6 Ağustos 2012 Pazartesi

olaylar olaylar

Bu ara yazamıyorum. Hani eskiden çok yazıyordum da sanki. Neyse bu giriş kısmı hep aynı serzenişler. Onları geçecek olursak, unutmayayım istiyorum. Çünkü benim altın kızlarımdan ikisi daha anne oldu. Neyir ve Candan.

 Neyir'in Zeynebinin  doğumu 19 temmuz . Anne baba fenerli. Ben Ankara'dayım, Neyir İstanbul'da. Aklım orada, kalbim orada. O kadar aksilikler oldu ki, ben duruşmalara gidemedim, o Ankara'ya geldi, başka yerlerdeydim ve onu hamile göremedim. Bir anda, "gitmem gerek" dedim. Eve gittim. Biletlerimi aldım. Sabah kalktım.

Pilotumuz  ne kadar da neşeli. Aman da şuralar adalar, buralar da karadeniz diye diye İstanbuldayım. Hava çok güzel. Hello istanbul. Hastane neredeydi, tam emin olamadım ve sürprizi bozma pahasına, Neyir'in kocasından teyit aldım ve kısa bir süre sonra hastane odasının kapısındayım. Tık tık. Ben geldiim. O anda , Neyir'in geldiğimi bildiğinden o kadar eminim ki. Ama o şok. Ben şok. Neyir ve karnıı! Neyir emin misin bu karın pek küçük. Ya büyümemişse, istersen bugün doğurma. Süsler, püsler, anneler teyzeler ve Neyir gider. İşte Didemle de yaşadığım o şey, göz dolması, boğaz kuruması, hüngür hüngür ağlama isteği ve heyecanlı bekleyiş, sonra birden bebek çıkar. Telefonlar, herkese her şey  iyi, yolunda mesajları. Zeynep çok minik. Neyir çıkar, Neyir iyi, neşeli.
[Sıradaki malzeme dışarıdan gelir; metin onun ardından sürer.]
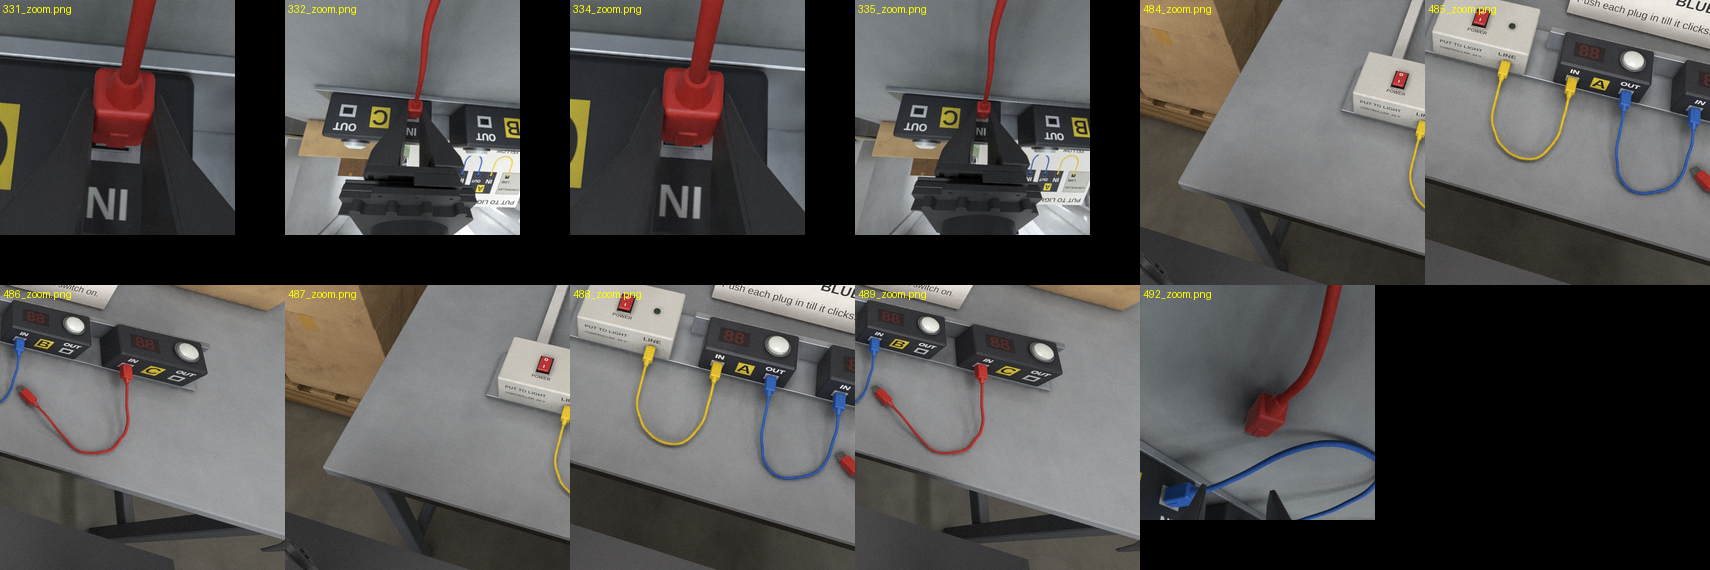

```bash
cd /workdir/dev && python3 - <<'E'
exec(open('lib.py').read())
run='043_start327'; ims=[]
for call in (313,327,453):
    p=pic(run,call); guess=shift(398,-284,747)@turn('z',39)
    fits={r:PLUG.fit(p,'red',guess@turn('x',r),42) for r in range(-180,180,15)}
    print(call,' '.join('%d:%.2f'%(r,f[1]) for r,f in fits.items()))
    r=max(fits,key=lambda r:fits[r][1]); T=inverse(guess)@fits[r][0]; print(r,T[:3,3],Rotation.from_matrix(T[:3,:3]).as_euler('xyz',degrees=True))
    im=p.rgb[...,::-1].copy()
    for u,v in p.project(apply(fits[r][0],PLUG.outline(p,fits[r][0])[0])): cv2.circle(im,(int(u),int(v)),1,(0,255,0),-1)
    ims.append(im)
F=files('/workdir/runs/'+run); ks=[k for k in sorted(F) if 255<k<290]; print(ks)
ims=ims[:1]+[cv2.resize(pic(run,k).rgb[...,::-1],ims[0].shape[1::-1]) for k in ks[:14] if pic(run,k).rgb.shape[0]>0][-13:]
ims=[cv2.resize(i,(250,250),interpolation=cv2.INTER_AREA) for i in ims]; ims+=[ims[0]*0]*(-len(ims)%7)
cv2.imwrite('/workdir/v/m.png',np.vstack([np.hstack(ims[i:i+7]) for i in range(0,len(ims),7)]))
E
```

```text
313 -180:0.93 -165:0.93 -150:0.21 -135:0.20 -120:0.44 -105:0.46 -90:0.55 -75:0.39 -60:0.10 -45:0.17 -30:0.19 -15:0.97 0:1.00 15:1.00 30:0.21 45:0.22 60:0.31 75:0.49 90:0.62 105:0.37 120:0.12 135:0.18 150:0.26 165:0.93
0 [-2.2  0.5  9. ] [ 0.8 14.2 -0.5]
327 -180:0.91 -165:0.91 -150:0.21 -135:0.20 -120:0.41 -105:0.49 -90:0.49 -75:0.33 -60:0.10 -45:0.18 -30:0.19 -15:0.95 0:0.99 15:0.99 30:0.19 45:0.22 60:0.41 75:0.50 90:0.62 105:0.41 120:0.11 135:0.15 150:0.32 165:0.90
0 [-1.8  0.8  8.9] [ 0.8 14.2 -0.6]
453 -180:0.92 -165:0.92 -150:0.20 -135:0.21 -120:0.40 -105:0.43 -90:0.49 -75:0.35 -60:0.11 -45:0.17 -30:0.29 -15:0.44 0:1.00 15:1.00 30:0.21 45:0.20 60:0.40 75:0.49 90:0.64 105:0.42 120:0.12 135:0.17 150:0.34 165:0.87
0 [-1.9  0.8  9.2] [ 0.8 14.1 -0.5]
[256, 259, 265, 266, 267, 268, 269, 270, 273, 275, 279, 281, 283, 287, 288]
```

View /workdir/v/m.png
Ben nedense arkadaşlarım anne olur olmaz başka birisi de olacaklar sandım. Lohusa fobim vardı benim, "bebeğimin yanında nefes alma, şimdi yok ol" diyecek cadılara dönecekler sandım. Ama didem öyle olmadı, allaha şükür neyir de delirmemiş. Ama  "bebeği bir tut bana ver" dedi, "Neyir ben o kadar minikken tutamam" dedim, sonra Neyir bir daha "hadiiiiiiiiiiiiiiiii" dedi, tuttum verdim. Böylece Efe'nin "tutmazsan yere bırakırım" demesiyle, kucakladığım Ege'den sonra, bir kaç saatlik bebek de tuttum, bir daha ki sefere bebeği ben çıkartırım diye düşünüyorum. 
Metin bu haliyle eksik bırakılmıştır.